Incluso si estas extasiada por renunciar a tu trabajo, necesitas adoptar una actitud apreciativa sobre el puesto y la gente que dejas atrás, dice Gulati. “Incluso en las peores situaciones, hay cosas que disfrutaste y los colegas con los que te gustó trabajar. Necesitas ser agradecida por las cosas que sí estuvieron bien. Un pequeño detalle de agradecimiento a tus supervisores, mentores y otras personas con las que trabajaste dejará una buena impresión. Sin embargo, si tienes un supervisor o gente a tu cargo que te acusan de desleal o lo toman personal, necesitas dejarlo a un lado. “No es productivo desperdiciar tu tiempo y energía en tratar de cambiar sus mentes,” agrega Gulati.

Sé prudente en la entrevista de salida

Puede ser tentador ser brutalmente honesta durante tu entrevista de salida y ofrecer información sumamente detallada sobre todo lo que está mal con la organización. Pero Schlesinger aconseja no hacerlo. “La entrevista de salida no es el momento de ventilarse y decir todo lo que te hubiera gustado decir antes,” dice.

Schlesinger da dos razones. “Primero, nada te garantiza anonimidad; es un mundo muy pequeño. Segundo, tu retroalimentación no va a cambiar a la organización. Si te gusta tu trabajo y tuviste una mejor oferta, compártelo libremente”.

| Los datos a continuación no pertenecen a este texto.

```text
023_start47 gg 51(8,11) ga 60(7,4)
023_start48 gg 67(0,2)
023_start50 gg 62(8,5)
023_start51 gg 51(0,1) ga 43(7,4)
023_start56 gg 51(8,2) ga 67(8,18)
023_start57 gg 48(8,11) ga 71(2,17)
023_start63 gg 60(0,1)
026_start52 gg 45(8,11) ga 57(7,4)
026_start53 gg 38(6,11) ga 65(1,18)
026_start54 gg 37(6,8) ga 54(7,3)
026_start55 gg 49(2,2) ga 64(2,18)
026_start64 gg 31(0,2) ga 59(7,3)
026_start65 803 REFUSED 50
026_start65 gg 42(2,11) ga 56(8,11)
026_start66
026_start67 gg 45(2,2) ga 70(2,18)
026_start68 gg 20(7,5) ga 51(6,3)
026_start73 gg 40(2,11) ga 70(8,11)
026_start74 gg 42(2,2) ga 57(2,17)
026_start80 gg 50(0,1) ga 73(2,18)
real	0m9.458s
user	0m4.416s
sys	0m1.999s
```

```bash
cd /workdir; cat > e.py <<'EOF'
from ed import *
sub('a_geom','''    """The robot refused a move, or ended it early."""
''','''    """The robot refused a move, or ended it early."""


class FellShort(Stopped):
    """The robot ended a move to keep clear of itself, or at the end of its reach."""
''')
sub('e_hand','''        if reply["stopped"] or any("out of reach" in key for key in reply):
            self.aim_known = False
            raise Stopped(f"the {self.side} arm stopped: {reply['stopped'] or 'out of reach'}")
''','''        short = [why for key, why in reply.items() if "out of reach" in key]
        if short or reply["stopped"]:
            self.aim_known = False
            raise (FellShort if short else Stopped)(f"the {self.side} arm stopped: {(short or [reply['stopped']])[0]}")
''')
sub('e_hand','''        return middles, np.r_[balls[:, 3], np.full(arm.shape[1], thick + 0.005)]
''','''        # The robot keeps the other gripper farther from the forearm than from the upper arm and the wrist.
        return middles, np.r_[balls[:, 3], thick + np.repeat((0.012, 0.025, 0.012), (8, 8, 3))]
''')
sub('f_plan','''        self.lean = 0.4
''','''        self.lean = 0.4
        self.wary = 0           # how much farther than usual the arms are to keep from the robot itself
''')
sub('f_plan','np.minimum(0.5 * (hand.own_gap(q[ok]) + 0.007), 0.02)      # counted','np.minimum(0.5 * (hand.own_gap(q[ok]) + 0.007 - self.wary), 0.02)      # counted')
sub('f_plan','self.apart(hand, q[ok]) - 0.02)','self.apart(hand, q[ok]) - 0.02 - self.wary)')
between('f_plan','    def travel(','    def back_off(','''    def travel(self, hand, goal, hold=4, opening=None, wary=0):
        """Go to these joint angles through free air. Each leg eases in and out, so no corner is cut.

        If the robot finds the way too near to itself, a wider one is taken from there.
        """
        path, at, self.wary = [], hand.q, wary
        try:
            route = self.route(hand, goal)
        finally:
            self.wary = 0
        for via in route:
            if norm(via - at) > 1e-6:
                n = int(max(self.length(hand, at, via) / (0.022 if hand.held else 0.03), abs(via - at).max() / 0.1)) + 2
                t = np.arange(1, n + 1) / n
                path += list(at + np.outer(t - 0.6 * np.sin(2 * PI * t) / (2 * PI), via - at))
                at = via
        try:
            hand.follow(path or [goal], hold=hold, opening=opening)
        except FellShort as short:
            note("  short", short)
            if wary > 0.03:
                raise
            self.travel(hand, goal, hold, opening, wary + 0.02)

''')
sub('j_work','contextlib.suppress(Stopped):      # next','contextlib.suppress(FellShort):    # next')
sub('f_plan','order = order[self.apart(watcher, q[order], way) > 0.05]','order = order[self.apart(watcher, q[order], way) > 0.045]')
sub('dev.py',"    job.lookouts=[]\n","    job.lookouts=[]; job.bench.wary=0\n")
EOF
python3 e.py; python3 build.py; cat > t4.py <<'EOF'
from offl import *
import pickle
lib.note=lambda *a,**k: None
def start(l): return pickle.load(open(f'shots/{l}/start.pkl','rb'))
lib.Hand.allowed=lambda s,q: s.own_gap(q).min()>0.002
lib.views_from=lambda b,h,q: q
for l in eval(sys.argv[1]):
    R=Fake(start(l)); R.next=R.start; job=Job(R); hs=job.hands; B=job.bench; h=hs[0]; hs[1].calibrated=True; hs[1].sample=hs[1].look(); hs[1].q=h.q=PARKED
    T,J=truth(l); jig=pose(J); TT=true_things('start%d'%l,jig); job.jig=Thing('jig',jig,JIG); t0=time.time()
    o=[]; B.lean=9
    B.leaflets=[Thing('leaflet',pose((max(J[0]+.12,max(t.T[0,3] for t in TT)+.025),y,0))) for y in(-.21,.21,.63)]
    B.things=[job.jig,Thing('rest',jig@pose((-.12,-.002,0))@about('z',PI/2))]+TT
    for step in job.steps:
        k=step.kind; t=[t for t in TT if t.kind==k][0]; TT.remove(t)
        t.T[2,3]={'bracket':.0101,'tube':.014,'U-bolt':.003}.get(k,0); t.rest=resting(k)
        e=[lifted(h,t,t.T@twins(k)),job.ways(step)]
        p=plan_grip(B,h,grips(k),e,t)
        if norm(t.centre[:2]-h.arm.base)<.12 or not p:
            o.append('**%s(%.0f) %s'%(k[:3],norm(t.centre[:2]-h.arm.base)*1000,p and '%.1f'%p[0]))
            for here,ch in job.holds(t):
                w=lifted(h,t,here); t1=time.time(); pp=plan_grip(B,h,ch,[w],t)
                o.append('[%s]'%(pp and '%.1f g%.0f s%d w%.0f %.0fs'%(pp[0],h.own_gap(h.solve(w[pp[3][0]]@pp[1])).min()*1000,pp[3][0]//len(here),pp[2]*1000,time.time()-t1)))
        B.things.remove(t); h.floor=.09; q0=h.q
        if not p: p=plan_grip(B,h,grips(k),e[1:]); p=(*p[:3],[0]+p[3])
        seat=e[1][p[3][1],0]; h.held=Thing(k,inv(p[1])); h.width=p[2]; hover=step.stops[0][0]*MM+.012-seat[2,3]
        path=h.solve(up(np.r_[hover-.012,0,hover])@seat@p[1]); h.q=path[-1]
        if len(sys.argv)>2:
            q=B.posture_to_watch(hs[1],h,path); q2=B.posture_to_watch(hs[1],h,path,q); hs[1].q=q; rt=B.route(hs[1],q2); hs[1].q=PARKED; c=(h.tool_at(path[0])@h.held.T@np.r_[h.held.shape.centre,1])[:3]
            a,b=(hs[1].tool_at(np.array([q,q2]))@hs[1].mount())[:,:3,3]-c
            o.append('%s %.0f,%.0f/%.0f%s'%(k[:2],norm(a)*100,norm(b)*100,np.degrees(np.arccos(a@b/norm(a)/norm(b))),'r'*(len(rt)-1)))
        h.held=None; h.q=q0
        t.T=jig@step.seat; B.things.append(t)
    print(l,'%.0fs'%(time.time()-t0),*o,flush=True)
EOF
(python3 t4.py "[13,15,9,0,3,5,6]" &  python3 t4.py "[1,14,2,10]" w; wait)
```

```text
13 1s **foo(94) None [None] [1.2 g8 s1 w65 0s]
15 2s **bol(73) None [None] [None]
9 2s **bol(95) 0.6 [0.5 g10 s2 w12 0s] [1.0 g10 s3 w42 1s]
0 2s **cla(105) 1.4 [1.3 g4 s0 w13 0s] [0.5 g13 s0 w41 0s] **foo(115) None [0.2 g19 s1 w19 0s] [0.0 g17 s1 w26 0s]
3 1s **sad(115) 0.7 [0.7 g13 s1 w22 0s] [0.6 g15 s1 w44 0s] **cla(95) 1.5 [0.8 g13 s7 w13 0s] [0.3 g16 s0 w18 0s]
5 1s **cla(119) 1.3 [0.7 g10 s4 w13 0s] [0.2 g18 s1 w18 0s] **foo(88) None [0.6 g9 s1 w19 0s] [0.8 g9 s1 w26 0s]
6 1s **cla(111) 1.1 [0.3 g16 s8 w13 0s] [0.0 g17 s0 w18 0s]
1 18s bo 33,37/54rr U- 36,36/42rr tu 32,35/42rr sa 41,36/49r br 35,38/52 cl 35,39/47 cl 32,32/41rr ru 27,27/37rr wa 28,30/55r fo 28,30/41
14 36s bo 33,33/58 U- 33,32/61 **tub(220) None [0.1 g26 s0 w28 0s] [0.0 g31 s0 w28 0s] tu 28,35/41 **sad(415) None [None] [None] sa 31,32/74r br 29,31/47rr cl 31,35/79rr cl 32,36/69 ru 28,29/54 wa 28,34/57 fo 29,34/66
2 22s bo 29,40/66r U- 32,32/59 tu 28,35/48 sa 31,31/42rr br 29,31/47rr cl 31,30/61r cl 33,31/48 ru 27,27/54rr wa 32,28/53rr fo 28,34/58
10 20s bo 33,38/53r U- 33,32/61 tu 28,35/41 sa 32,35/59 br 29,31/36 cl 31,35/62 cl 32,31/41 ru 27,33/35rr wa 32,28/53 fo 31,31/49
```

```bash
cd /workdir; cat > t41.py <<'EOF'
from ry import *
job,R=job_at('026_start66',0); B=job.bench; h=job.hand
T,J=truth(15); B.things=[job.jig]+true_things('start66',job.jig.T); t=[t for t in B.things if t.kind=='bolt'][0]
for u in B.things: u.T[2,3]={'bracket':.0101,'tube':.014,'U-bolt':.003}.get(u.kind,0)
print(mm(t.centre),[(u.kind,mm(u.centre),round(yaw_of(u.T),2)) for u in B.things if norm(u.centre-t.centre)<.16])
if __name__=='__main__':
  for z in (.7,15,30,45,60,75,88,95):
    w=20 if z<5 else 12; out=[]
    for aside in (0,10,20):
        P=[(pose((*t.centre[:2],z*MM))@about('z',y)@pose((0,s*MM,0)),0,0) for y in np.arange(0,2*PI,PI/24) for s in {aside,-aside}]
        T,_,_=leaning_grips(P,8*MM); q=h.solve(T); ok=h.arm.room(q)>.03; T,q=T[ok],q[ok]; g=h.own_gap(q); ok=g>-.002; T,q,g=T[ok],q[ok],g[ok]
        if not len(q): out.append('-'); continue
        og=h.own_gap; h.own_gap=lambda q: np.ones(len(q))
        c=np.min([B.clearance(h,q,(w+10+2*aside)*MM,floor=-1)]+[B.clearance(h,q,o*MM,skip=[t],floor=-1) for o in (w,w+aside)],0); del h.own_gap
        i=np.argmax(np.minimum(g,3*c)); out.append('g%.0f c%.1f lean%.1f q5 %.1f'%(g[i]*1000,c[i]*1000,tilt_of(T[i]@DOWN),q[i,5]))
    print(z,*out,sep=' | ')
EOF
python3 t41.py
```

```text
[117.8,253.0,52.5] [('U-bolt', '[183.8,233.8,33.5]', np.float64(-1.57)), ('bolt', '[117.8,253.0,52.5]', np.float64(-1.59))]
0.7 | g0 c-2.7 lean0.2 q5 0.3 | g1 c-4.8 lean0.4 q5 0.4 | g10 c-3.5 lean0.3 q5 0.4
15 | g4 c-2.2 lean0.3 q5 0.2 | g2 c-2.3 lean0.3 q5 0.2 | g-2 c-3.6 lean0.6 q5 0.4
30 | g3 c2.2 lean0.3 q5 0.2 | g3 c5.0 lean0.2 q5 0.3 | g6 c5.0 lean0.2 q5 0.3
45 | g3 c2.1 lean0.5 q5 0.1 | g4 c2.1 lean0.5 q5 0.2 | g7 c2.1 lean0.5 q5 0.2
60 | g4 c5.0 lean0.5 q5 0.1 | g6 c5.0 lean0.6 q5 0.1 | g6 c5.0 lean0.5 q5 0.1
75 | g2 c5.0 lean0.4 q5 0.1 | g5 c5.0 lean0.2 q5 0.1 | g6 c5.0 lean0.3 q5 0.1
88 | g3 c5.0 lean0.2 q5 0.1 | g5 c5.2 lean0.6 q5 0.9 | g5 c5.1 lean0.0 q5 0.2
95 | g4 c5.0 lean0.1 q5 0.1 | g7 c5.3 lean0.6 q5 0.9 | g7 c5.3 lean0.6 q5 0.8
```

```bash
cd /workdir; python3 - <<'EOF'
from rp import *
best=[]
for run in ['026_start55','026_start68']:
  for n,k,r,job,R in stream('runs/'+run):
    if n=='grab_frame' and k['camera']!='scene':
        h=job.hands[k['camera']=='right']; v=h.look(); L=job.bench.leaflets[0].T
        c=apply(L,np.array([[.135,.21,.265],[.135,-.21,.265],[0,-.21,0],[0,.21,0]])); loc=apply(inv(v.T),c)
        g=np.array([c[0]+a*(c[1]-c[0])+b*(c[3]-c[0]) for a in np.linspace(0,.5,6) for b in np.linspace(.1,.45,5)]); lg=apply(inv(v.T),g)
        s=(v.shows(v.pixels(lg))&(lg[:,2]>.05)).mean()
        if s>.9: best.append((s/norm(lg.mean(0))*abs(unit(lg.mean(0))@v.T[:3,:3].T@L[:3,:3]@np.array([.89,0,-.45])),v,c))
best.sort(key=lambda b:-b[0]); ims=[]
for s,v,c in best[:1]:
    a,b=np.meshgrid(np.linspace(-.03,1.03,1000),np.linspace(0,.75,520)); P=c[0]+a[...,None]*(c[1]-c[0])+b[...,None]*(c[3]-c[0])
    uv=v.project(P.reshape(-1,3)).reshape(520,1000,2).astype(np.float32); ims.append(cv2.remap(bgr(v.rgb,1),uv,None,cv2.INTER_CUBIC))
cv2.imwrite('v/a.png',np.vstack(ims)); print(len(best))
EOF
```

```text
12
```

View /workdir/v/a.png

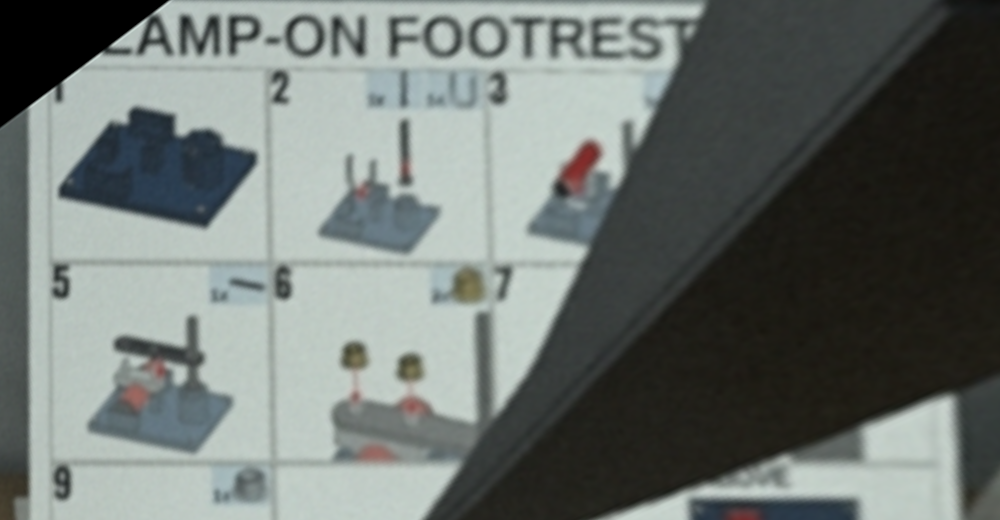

Gulati por el otro lado aconseja que la entrevista de salida no es para “ventilarse, nada de conversaciones emocionales”.

Principios para recordar

Sí hacer

  • Dar por lo menos dos semanas de aviso –si los tiempos lo permiten– ofrece trabajar más tiempo para tener una transición ordenada y tranquila.
  • Colabora con tu jefa para saber cómo sacar el mejor provecho de tu tiempo los días que te quedan y dejar todo resuelto.
  • Agradece las cosas buenas de tu empleo y expresa tu gratitud abiertamente a tus colegas.

No hacer

  • Dar distintas razones a distintas personas sobre tu partida. Quédate con una sola historia de por qué te vas.
  • Ser deshonesta o secretiva sobre tu siguiente movimiento. Tu jefa y colegas lo sabrán tarde o temprano.
  • Compartas demasiado durante tu entrevista de salida. Provee la información necesaria, pero no es el momento para ventilar o dar retroalimentación detallada.